Vaccinations, food assistance, could be impacted by emergency order ending

Capitol Bureau

TOPEKA, (KSNT) — As the state of emergency in Kansas expires, the state said efforts to boost vaccine rollout are among several areas that could take a major hit.

Without the emergency order in place, the main responsibility for distributing vaccines now falls on the Kansas Department of Health and Environment.

Prior to lawmakers’ decision to end the order, the Kansas National Guard and Kansas Division of Emergency Management were helping take care of distributing and administering vaccines to mobile clinics across the state.

“The additional support that we were providing, personal protective equipment, for instance, additional supplies for their vaccination clinics or vaccination centers that we were pushing from the state of emergency operations center, we won’t be able to provide that support,” said Jonathan York, a branch director at the Kansas Division of Emergency Management.

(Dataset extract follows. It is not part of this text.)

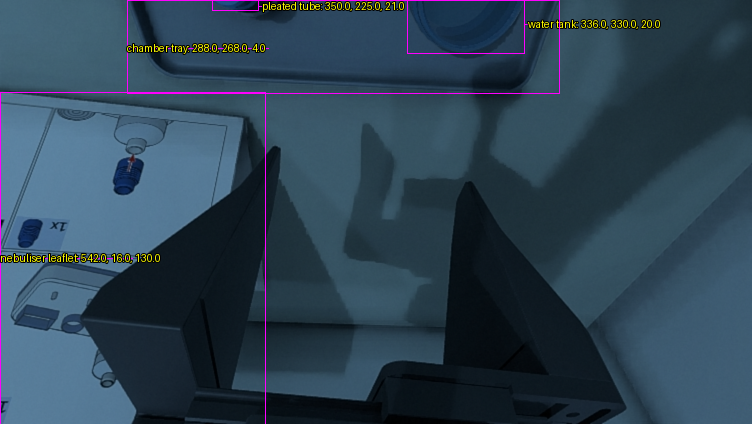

In an interview with Kansas Capitol Bureau on Tuesday, York said that the task will become more difficult with one agency bearing the weight of that responsibility, but there may still be some factors in place to assist with the load.

“Certainly, they’ll have an increased burden that they’re taking on,” York said. “One of the things that we have in place is a resource request process with the counties that they’re familiar with, so if they still need to request resources, we’ll still have that request process set up and active.”

Prior to the emergency order expiring, the governor requested an extension up to July 15. In a press release Tuesday, Kansas Senate Republican Leadership argued that the governor did not provide “adequate justification” for the need to extend the order.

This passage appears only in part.